New state regulations going into effect Friday will provide new state subsidies for using a range of renewable technologies and fuels. But the change is raising questions among some environmentalists about what it means to be renewable.

The rule change is the result of legislation passed in 2014 and expands what qualifies for the alternative energy portfolio standards, giving credits and subsidies for fuel cells, solar thermal, heat pumps, geothermal, and the one that’s proven to be a bit controversial —biomass fuel.

For the most part, that means burning wood pellets that are manufactured to create heat and energy. The alternative energy credits aren’t for people heating their homes — they’re intended for larger scale operations, like schools, hospitals or some industrial places.

In a sense, wood is renewable since trees eventually regrow. “Renewable sounds wonderful," said William Moomaw, co-director of the Global Development and Environment Instituteat Tufts University. “And people have always equated renewable with low or no carbon. And that’s not the case with bioenergy. To cut down trees and then burn them puts carbon dioxide into the atmosphere immediately.”

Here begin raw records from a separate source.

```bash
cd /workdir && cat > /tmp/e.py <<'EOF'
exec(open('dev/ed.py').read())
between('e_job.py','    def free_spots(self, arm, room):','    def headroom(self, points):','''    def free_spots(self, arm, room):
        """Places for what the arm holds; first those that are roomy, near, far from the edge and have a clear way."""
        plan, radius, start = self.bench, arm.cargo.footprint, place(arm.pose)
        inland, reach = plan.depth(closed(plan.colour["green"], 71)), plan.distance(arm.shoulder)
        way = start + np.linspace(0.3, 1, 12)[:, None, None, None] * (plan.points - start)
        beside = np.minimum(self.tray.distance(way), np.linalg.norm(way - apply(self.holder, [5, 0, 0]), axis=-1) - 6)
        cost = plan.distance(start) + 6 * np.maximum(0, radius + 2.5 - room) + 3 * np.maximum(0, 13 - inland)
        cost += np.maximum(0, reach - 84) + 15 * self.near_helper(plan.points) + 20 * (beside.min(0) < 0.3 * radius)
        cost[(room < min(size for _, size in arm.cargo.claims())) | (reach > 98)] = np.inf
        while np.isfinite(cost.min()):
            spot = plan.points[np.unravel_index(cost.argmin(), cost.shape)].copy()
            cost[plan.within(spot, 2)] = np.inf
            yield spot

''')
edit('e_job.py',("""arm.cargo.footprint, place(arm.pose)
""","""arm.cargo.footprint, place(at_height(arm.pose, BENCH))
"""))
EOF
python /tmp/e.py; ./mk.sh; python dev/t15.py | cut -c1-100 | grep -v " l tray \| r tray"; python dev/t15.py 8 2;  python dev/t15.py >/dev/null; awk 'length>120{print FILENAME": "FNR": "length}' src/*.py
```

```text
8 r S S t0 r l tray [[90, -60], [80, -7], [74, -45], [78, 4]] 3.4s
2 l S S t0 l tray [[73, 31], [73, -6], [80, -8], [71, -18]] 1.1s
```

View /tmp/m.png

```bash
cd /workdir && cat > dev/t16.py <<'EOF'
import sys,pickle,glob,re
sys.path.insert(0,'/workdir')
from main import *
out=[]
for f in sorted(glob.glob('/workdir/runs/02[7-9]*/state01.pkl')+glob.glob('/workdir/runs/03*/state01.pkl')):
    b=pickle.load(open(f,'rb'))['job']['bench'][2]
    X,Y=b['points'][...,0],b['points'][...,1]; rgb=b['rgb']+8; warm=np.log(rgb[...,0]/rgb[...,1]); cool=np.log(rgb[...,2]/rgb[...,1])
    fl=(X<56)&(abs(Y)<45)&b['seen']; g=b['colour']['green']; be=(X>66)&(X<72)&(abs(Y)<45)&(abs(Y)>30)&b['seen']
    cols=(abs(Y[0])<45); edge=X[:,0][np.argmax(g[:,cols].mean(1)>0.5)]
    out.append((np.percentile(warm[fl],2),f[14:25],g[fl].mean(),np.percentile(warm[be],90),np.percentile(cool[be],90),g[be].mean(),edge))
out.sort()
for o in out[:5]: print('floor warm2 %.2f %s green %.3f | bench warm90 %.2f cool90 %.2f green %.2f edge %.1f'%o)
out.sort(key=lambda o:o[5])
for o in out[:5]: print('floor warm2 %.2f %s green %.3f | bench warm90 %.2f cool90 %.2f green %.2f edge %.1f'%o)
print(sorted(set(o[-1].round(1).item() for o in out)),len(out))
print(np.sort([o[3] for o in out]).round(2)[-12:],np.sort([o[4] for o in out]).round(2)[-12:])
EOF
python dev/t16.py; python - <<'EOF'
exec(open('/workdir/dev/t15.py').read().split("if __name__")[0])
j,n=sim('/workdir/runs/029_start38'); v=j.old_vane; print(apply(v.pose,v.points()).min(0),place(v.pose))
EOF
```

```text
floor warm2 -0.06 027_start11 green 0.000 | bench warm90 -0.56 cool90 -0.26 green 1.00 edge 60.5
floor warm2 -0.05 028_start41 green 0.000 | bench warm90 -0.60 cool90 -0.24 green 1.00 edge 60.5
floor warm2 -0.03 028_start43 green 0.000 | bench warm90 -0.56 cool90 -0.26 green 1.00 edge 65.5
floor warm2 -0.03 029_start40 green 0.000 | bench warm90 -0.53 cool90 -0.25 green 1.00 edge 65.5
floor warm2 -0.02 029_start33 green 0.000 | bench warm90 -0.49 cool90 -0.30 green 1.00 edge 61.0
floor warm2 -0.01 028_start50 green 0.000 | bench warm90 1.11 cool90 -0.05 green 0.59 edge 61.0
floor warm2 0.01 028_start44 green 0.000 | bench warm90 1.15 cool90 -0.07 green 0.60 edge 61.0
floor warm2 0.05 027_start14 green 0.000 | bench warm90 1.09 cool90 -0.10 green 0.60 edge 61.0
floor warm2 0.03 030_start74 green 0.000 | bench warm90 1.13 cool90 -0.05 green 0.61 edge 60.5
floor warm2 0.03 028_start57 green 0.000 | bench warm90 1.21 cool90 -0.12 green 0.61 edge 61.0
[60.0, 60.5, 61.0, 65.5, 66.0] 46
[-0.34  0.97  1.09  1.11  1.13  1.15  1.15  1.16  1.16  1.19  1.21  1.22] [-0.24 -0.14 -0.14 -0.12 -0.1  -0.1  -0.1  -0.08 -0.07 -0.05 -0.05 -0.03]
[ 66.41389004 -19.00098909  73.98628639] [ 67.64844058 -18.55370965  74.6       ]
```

But Patrick Woodcock of the Massachusetts Department of Energy Resources (DOER) says the state is interested in subsidizing wood as an energy source because it’s replacing fossil fuels.

“In our rules there has to be a determination that this is 50 percent lower than oil and natural gas emissions,” Woodcock said. “Biomass really provides, along with geothermal [and] solar thermal, a real way to lower emissions from the oil and natural gas that we’re using to heat our buildings.”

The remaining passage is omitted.